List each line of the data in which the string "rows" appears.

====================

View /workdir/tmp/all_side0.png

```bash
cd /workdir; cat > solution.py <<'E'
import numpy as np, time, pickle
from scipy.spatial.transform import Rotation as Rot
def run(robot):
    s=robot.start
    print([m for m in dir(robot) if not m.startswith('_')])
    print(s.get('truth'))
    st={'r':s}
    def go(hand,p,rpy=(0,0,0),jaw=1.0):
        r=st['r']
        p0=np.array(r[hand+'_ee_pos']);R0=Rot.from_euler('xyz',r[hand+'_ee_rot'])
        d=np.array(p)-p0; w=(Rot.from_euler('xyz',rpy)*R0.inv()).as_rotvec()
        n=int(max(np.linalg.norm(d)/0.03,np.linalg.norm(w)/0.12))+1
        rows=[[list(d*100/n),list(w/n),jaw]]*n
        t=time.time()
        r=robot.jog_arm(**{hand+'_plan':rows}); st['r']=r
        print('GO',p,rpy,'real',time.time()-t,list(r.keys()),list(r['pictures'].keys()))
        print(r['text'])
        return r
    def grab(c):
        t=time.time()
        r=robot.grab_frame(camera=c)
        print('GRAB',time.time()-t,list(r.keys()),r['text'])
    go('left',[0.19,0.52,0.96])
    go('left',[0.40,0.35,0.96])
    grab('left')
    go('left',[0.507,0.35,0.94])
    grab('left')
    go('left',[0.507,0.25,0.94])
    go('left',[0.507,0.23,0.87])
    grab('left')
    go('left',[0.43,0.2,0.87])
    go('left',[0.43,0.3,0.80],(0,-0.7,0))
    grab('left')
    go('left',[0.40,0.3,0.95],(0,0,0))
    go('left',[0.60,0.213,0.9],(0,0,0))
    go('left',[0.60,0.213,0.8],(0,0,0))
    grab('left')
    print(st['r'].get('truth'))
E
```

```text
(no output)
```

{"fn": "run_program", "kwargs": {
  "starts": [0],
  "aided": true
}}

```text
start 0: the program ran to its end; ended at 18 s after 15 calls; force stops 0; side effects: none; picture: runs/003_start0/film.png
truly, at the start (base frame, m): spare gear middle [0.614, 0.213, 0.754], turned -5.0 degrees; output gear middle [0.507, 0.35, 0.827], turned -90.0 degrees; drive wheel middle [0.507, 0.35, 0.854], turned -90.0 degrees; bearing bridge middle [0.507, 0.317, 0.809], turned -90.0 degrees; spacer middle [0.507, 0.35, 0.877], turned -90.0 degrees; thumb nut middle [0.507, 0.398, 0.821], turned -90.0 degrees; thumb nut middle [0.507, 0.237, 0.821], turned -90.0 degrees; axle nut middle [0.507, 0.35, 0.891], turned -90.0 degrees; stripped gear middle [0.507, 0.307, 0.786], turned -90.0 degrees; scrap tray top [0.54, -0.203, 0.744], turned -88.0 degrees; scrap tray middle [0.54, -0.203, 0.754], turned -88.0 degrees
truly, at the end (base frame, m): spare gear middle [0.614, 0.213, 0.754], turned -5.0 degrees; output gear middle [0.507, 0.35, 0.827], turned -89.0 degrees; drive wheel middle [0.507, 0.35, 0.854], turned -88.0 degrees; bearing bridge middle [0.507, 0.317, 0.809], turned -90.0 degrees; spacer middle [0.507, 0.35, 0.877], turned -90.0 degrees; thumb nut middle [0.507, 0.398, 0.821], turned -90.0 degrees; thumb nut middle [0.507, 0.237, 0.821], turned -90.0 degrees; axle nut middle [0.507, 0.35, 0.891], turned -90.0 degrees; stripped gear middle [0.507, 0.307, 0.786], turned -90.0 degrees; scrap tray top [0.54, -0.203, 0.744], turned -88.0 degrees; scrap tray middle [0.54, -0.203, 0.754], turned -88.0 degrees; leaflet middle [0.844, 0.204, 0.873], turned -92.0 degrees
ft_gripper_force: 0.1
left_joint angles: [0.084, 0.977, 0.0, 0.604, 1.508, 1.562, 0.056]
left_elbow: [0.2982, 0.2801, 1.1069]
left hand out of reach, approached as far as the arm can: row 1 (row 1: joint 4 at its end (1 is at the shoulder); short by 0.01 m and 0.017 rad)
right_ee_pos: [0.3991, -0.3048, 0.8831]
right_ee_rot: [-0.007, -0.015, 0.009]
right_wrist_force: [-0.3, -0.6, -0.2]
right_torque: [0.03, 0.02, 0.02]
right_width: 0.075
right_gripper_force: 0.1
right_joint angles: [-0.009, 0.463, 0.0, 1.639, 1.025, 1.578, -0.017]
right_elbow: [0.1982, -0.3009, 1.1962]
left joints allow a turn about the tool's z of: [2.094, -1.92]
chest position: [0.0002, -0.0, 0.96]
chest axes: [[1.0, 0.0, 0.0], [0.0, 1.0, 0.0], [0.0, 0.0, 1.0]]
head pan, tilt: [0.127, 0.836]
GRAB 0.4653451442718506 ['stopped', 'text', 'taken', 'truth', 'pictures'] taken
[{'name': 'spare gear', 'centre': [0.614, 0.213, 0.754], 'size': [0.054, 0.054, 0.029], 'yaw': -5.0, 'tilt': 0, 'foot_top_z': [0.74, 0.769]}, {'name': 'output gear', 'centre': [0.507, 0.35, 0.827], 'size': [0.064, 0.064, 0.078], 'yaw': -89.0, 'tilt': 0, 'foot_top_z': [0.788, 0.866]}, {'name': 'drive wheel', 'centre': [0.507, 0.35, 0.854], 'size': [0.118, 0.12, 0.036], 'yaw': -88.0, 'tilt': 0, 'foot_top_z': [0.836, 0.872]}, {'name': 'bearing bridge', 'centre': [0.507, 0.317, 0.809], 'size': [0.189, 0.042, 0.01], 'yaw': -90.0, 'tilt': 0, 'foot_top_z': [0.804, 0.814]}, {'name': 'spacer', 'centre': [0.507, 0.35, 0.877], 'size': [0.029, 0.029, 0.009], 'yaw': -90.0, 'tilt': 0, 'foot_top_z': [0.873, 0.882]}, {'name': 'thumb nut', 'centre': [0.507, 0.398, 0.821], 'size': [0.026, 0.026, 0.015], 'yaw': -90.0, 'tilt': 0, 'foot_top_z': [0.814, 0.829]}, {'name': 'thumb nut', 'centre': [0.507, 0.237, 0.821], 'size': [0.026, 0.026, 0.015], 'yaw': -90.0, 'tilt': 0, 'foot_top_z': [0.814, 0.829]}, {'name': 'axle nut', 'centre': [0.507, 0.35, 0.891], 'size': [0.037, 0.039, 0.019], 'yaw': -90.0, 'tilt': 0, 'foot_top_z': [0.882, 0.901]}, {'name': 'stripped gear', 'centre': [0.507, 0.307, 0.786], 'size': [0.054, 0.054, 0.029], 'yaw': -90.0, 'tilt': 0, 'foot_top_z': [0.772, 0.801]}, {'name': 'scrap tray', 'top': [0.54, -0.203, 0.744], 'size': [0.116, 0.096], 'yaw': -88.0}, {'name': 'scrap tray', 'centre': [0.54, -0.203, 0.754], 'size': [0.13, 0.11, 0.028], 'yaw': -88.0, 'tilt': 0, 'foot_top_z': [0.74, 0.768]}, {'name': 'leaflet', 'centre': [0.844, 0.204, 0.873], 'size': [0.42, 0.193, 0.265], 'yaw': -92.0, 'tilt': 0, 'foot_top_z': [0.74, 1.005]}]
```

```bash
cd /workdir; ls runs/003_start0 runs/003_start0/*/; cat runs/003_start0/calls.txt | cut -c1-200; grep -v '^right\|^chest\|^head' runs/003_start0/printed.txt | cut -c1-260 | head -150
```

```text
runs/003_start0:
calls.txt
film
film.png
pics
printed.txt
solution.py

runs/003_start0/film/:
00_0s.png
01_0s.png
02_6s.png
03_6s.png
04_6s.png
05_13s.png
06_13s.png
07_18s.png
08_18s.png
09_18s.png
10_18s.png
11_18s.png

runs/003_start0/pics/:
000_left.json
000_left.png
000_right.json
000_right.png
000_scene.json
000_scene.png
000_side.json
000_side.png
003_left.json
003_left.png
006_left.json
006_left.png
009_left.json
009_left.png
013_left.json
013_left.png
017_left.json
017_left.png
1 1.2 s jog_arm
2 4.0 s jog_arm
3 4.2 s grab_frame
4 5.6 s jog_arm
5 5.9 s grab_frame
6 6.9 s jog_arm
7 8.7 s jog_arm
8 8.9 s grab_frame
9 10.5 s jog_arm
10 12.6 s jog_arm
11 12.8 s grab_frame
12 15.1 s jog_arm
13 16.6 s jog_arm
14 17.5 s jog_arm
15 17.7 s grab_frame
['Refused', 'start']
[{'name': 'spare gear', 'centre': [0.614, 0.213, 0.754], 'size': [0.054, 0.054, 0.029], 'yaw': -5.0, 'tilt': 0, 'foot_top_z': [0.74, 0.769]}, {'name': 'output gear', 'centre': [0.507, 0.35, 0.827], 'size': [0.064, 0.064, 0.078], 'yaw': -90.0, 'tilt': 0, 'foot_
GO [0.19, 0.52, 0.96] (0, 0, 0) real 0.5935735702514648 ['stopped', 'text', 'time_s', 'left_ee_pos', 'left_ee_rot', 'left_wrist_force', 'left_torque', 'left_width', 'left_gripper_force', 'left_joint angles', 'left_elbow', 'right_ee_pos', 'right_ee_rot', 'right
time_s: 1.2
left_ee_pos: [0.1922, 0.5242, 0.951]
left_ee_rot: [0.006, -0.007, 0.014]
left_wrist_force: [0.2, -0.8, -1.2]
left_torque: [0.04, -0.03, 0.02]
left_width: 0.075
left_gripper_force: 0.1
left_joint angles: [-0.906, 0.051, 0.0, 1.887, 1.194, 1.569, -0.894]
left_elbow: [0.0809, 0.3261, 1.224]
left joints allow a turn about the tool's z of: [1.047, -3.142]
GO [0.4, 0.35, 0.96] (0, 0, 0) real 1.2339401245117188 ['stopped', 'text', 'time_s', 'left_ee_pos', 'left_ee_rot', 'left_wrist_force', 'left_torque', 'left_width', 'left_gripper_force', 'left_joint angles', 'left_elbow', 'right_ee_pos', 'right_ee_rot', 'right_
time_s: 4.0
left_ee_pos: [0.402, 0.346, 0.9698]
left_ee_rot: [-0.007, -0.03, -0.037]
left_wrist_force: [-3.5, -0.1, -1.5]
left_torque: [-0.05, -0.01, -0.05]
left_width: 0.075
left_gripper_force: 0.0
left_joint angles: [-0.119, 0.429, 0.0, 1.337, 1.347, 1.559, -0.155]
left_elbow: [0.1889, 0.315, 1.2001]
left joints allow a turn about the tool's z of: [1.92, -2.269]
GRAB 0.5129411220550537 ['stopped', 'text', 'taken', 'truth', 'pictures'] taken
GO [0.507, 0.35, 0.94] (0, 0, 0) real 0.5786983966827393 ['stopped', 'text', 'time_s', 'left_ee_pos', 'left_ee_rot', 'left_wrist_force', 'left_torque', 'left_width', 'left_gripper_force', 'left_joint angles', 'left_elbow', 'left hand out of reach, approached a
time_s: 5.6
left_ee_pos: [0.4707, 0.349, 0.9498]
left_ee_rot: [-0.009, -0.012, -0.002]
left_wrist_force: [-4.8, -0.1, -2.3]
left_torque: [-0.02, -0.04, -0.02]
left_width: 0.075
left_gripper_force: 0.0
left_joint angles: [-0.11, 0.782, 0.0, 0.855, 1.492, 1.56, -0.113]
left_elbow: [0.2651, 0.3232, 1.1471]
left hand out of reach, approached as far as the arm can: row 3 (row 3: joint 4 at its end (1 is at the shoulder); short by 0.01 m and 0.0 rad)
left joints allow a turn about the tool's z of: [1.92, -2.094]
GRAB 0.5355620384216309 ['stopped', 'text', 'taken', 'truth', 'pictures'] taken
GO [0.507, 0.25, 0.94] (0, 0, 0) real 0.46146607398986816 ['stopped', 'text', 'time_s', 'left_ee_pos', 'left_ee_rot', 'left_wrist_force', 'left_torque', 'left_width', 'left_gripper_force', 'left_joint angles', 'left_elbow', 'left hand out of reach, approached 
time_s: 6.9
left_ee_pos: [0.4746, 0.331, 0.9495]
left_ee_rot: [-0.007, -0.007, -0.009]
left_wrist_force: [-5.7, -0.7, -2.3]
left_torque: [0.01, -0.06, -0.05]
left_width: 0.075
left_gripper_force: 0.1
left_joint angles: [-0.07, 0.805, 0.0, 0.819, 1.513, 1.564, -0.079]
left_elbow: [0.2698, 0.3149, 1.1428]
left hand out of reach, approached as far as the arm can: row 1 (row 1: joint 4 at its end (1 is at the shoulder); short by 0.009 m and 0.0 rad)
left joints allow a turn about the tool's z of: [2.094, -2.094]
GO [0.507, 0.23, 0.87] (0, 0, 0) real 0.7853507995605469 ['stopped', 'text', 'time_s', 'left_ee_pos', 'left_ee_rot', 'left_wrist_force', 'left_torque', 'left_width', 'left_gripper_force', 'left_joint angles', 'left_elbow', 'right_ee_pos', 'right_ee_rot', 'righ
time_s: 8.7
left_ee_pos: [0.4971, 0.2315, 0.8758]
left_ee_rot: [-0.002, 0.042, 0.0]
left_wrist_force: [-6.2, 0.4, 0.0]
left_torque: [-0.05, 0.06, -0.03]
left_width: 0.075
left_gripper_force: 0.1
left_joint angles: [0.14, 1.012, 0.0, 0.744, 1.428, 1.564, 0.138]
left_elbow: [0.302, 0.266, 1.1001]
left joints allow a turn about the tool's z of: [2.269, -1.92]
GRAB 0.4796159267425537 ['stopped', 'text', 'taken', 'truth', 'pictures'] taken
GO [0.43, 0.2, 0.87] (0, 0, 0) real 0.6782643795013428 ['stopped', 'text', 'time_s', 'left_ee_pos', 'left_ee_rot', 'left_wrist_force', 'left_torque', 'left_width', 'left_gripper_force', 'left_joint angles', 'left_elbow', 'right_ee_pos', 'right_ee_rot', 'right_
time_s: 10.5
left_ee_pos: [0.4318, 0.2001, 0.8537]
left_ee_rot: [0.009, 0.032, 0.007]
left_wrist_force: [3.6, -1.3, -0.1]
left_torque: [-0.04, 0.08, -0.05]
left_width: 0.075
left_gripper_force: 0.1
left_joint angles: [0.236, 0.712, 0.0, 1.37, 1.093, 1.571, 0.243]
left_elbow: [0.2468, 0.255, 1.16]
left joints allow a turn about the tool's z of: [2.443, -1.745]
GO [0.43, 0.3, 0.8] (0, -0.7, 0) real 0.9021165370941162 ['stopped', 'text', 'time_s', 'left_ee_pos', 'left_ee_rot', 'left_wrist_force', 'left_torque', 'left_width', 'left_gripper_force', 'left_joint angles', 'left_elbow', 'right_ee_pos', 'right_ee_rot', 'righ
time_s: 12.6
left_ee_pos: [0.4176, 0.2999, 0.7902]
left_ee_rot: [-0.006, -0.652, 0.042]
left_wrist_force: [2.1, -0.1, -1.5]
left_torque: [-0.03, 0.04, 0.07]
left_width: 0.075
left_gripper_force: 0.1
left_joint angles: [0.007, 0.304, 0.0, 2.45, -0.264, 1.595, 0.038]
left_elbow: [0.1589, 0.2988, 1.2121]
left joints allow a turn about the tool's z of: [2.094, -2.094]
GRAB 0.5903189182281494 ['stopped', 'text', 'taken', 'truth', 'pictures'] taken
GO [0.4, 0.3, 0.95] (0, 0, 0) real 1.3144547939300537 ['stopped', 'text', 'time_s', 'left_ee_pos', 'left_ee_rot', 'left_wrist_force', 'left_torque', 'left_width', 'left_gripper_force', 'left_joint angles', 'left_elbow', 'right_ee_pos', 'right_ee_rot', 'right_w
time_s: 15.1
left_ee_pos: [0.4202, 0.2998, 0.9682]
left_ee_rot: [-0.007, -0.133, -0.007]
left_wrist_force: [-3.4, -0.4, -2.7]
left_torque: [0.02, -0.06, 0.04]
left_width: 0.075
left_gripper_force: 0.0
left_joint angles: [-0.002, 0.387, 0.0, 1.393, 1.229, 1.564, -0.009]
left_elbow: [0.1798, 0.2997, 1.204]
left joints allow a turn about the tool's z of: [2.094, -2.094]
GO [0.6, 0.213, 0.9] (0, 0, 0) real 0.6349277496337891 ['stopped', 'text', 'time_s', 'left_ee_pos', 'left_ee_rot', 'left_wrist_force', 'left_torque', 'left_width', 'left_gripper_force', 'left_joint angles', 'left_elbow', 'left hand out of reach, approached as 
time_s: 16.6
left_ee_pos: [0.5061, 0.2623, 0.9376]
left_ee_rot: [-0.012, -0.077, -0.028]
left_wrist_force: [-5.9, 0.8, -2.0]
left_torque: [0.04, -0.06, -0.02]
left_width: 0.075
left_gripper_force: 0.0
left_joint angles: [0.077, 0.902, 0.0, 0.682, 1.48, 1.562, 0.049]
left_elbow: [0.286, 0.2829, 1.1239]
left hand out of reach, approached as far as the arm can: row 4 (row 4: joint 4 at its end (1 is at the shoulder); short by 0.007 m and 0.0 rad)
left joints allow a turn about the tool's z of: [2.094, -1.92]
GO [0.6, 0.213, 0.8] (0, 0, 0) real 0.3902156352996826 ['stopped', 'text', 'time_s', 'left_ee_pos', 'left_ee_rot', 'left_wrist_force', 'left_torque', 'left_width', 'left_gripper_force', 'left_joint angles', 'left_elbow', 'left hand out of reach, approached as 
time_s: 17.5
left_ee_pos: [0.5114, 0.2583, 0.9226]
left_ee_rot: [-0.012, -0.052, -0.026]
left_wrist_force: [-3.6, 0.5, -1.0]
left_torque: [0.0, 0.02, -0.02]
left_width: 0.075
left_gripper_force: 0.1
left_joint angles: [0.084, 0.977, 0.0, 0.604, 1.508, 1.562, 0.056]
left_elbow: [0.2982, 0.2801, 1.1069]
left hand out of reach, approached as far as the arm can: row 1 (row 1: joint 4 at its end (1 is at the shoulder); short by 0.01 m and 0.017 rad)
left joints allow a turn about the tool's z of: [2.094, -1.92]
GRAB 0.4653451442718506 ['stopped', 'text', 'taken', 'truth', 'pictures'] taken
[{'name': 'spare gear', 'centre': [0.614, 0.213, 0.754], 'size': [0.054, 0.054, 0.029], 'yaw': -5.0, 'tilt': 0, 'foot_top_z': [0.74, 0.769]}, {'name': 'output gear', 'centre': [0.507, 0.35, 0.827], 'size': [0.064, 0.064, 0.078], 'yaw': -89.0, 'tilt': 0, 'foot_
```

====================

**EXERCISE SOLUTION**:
        rows=[[list(d*100/n),list(w/n),jaw]]*n
        r=robot.jog_arm(**{hand+'_plan':rows}); st['r']=r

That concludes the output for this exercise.